Wednesday, June 24, 2015

Chasing the toy rabbit

Sadly, but not surprisingly, I see massive moral confusion on the Confederate flag issue, including evangelical "leaders."

i) To begin with, politicians cynically exploit issues like the Confederate flat as a diversionary tactic to deflect attention away from real problems and real solutions–not to mention insoluble problems. It covers up real issues which politicians either won't solve or can't solve. 

It's striking how easily many voters allow themselves to be manipulated by decoys. A politician puts his fingers between his teeth and whistles. Having gotten their attention, he points them in a particular direction, and off they go, in lockstep, chasing the toy rabbit around the track. 

Suppose the Confederate flag is "taken down." Then people who supported that initiative will go home with a sense of accomplishment. But what did they really accomplish? Nothing. It changes absolutely nothing of consequence. 

ii) There's the fundamental distinction between what a person should do and what they should be permitted to do. A distinction between morality and legality. Between what you ought to do and what gov't ought to allow you to do. That's the difference between a free society and a police state. Between the Bill of Rights and a totalitarian regime. We need to resist the heckler's veto. 

iii) One of the complications is that some cemeteries, memorials, and historic sites are technically gov't property. Maintained by Federal, state, or municipal authorities. 

Unlike the cross, I don't think the Confederate flag, in itself, is with fighting for. And there are many contexts in which the Confederate flag isn't worth fighting for. However, the Constitutional right of private citizens to display the flag is worth fighting for. 

In addition, there are historic sites where the Confederate flag fits in (e.g. Magnolia cemetery in Chas, SC). 

iv) Although the Confederate flag is morally different from gay wedding cakes, it raises the same civil liberty issues. Freedom of dissent. 

v) Cemeteries are morally indiscriminating about who gets buried there. In the average cemetery, you will find the graves of very good people, very bad people, and morally middling people all mixed together. 

Should we pave over cemeteries which contain Confederate graves? If so, why stop there? 

What about monuments and historical sites honoring or commemorating Founding Fathers like Washington and Jefferson. They were slaveholders. Should we demolish Mount Vernon, Monticello, the Jefferson Memorial, the Washington Monument, the University of Virginia? 

Ted Kennedy is buried at Arlington National Cemetery. He's as morally odious as any Confederate. Harry Blackmun is buried at Arlington National Cemetery. He's as morally odious as any Confederate. 

vi) Not only do Klansmen fly the Confederate flag, they also indulge in cross-burning.
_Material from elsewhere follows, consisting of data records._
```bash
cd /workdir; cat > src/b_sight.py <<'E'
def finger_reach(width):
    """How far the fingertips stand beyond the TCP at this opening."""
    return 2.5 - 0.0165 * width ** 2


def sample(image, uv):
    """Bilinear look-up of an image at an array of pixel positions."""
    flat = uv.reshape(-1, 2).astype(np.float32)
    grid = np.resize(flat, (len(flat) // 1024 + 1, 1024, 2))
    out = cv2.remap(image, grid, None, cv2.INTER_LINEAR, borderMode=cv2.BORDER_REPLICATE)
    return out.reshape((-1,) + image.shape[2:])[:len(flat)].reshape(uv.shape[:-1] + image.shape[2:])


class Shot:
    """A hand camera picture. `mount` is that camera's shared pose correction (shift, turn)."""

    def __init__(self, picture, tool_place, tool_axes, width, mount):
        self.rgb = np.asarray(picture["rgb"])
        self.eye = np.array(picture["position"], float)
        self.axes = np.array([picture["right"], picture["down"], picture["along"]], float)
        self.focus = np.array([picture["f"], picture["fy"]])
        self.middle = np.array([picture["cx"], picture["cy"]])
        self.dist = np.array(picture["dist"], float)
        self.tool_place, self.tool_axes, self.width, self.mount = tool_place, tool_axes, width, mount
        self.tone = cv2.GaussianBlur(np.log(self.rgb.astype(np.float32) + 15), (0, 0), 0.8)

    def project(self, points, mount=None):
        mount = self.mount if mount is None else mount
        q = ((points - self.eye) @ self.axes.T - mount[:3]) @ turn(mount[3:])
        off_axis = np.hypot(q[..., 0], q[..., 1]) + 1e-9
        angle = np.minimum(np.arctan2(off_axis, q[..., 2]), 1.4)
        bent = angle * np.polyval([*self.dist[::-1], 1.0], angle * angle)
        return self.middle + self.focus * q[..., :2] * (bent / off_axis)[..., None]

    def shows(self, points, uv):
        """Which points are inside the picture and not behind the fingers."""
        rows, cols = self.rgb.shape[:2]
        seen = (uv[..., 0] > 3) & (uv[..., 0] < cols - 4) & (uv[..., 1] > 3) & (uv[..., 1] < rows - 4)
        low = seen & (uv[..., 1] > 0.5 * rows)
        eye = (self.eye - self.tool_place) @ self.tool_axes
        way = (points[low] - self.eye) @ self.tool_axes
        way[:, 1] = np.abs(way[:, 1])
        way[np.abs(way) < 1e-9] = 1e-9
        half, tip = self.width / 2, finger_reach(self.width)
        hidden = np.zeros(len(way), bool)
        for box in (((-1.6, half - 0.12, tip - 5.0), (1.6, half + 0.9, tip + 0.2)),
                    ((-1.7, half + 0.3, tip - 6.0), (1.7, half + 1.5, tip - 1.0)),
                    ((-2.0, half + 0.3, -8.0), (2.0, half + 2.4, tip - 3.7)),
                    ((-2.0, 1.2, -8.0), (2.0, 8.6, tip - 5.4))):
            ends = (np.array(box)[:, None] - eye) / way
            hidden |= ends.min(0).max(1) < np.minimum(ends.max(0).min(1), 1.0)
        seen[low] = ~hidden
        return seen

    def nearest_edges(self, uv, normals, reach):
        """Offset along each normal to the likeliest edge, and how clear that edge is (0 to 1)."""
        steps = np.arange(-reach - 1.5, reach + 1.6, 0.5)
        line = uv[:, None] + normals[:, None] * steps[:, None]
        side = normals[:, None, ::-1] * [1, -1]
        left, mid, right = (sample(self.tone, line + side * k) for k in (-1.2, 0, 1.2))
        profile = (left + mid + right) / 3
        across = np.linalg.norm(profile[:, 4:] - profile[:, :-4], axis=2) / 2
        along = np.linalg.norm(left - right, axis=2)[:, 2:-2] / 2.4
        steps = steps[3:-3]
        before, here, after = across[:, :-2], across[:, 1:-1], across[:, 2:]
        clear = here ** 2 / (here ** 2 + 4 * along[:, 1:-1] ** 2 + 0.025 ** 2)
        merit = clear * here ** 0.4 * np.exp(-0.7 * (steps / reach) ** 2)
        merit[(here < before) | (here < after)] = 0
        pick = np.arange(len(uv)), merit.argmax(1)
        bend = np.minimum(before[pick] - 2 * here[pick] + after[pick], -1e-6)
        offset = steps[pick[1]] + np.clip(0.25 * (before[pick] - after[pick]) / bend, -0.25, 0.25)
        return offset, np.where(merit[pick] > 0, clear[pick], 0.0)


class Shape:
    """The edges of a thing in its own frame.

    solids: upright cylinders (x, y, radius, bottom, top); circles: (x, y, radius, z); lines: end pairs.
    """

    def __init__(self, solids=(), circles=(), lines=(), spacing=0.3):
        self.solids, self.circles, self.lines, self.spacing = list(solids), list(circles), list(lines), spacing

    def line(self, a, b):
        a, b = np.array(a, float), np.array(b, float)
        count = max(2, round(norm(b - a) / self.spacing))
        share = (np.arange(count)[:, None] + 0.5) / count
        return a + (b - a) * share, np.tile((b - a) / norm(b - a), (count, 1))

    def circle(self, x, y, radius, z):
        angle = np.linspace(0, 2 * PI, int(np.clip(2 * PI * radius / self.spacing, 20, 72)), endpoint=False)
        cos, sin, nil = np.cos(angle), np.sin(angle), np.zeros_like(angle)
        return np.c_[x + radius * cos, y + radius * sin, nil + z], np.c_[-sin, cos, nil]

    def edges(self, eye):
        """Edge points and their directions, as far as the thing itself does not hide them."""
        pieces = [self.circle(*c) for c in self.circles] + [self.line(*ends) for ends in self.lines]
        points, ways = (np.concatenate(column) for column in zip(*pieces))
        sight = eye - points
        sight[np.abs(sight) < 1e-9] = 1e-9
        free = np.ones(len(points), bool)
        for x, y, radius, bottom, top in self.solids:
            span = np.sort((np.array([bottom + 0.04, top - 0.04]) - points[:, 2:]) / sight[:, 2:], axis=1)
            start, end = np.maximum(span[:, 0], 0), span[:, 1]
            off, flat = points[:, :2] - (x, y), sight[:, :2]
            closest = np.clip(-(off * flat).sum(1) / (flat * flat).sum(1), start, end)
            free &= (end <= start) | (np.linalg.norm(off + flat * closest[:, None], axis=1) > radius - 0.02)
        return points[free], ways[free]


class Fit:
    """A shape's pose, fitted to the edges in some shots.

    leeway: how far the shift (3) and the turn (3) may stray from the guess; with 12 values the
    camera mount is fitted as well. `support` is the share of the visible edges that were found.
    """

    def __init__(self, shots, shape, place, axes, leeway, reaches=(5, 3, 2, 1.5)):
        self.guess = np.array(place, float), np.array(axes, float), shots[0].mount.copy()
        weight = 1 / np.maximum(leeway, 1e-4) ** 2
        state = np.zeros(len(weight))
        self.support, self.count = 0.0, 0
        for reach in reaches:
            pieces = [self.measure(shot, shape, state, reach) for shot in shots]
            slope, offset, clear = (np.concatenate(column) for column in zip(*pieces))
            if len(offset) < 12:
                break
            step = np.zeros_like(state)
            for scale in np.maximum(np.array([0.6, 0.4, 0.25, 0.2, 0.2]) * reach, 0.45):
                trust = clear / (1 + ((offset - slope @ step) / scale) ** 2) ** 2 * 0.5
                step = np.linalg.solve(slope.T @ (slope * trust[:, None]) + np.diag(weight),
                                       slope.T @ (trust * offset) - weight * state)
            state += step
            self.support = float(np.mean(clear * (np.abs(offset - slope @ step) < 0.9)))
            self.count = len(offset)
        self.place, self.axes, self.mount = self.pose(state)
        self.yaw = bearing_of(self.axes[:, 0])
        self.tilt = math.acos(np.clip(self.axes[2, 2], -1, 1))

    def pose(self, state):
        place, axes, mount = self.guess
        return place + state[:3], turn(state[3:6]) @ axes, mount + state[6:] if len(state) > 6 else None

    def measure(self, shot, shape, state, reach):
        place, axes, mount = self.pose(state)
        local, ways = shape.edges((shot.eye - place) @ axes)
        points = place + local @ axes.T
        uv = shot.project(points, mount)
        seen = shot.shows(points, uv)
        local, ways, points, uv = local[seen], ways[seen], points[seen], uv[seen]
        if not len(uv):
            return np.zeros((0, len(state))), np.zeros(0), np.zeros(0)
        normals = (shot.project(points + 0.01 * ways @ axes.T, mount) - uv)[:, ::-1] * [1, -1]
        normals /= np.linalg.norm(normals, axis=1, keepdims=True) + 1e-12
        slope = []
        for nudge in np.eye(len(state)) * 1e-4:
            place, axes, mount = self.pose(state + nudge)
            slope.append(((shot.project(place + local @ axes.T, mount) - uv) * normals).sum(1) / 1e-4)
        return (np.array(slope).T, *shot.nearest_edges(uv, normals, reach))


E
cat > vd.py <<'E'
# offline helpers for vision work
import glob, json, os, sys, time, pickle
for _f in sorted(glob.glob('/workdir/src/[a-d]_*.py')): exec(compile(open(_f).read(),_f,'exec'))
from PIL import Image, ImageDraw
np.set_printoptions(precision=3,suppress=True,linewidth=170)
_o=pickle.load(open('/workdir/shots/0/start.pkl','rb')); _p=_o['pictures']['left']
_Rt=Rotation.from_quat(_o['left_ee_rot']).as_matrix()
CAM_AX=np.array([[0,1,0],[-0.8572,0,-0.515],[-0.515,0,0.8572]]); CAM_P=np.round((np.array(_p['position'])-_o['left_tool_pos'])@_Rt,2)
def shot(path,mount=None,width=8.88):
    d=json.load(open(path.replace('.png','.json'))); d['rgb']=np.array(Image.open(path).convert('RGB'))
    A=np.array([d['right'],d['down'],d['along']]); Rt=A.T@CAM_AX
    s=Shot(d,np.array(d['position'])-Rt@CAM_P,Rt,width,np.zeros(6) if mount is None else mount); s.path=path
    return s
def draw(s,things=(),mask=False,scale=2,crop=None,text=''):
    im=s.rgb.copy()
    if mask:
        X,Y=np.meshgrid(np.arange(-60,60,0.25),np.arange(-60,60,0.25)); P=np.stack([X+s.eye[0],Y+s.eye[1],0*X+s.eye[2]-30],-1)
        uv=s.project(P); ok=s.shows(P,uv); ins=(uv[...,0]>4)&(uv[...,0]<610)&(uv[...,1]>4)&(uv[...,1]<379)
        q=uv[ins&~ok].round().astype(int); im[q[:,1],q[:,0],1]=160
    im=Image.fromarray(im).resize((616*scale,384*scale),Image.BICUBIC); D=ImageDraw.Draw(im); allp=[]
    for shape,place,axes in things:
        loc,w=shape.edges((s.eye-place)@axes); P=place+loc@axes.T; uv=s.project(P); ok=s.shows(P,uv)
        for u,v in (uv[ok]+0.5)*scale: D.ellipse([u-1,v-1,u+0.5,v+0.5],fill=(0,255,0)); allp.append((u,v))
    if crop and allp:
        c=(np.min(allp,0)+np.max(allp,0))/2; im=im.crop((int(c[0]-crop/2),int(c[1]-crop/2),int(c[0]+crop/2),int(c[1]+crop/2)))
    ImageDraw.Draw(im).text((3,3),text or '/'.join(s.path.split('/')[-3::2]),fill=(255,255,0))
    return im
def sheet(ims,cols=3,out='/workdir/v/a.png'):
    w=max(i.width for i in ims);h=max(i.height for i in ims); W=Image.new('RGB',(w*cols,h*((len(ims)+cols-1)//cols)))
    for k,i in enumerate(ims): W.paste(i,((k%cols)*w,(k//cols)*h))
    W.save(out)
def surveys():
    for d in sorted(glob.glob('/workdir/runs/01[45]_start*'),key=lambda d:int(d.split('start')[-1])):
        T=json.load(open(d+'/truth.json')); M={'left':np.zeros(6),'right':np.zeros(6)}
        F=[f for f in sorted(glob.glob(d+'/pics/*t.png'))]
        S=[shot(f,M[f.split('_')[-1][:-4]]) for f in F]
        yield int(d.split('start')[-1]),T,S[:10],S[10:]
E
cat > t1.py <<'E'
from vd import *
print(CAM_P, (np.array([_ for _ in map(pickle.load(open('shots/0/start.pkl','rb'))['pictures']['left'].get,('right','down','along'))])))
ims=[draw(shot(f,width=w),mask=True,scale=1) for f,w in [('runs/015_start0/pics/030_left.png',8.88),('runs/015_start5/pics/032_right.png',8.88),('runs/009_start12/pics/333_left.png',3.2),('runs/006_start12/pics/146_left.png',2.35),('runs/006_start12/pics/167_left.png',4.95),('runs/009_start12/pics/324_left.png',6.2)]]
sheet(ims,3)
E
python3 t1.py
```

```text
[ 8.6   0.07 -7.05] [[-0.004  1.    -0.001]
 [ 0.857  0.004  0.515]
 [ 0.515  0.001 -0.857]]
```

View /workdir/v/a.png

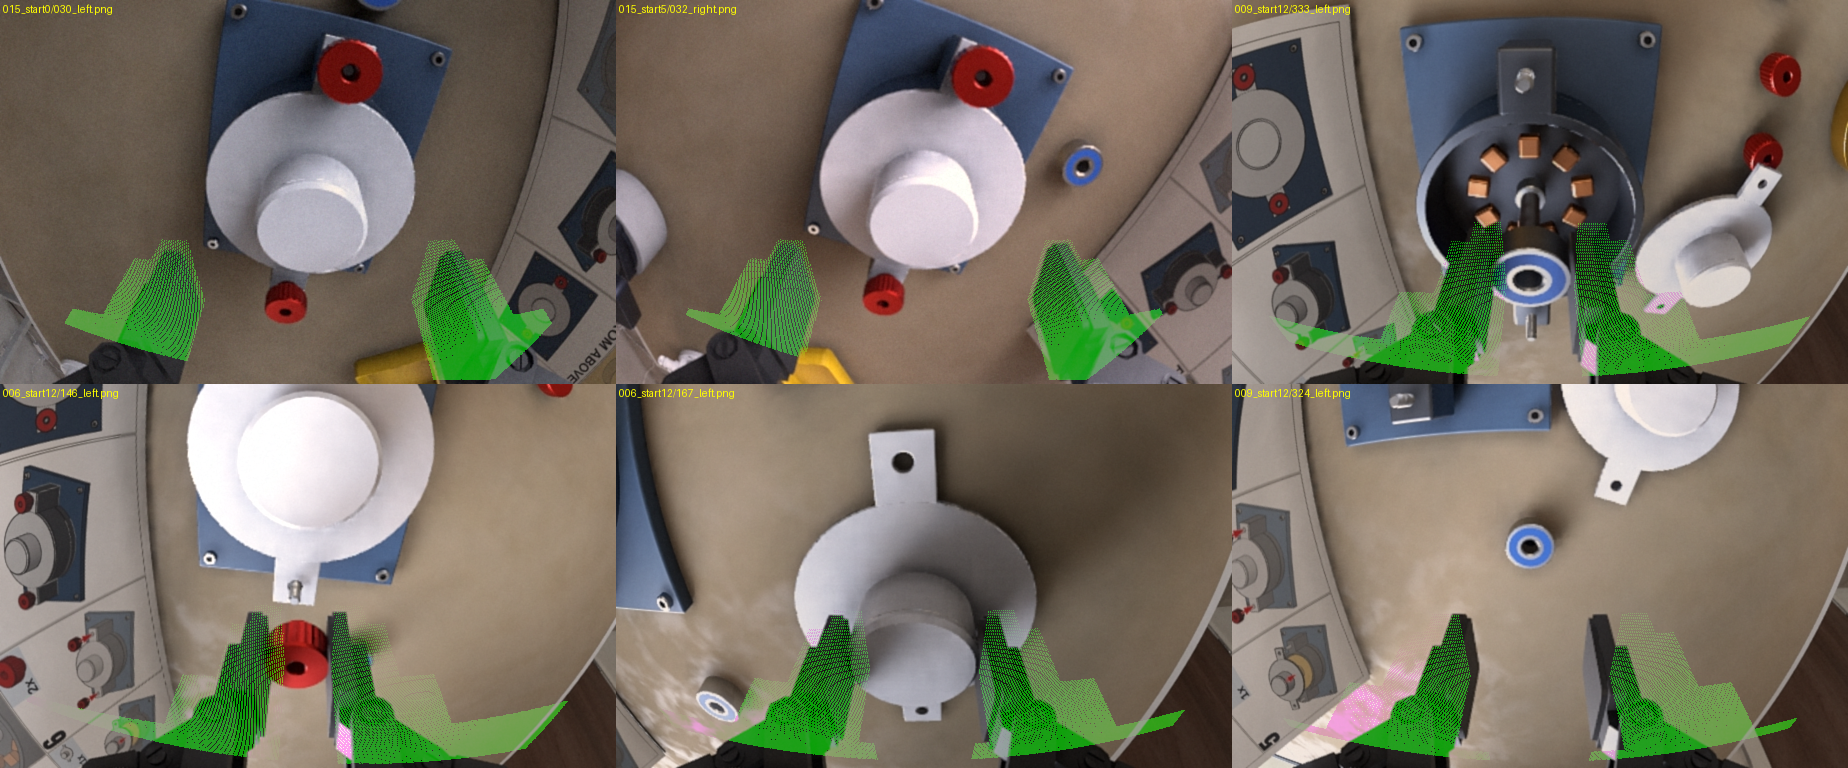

Should the cross be classified as symbolic hate-speech? Remember, speech includes nonverbal communication. Crusaders who sacked Constantinople marched under the cross. 

Should we ban the cross from Arlington National Cemetery because some people find that symbol offensive?

What about the Star of David? If Muslims find that offensive, should we remove it from Jewish graves at Arlington National Cemetery? 

vii) A symbol is intended to send a message. But the viewer controls how he will respond to the message. A viewer can disregard the message. A viewer can ridicule the message. A symbol has no inherent power. It is only powerful to the degree that we empower it, to the degree that we allow it to wield power over us. 

It's like what Paul said about meat sacrificed to idols. There's a circular dynamic in which something that's essentially unimportant acquires importance if we act as thought it's important. 

1 comment:

  1. Excellent recent posts (esp. the one above re: Moore). I've said some similar things in a recent post:

    Ultimately, I take the symbolic power of the flag a tad more seriously than you do, and that's because I care about America's self-presentation moving forward. I make a distinction between backward-looking objects, e.g. monuments, memorials, and museums, and identity-heralding objects such as flags that, when flown on state grounds, are instances of forward-looking announcements. The issue isn't that important in any event, IMO.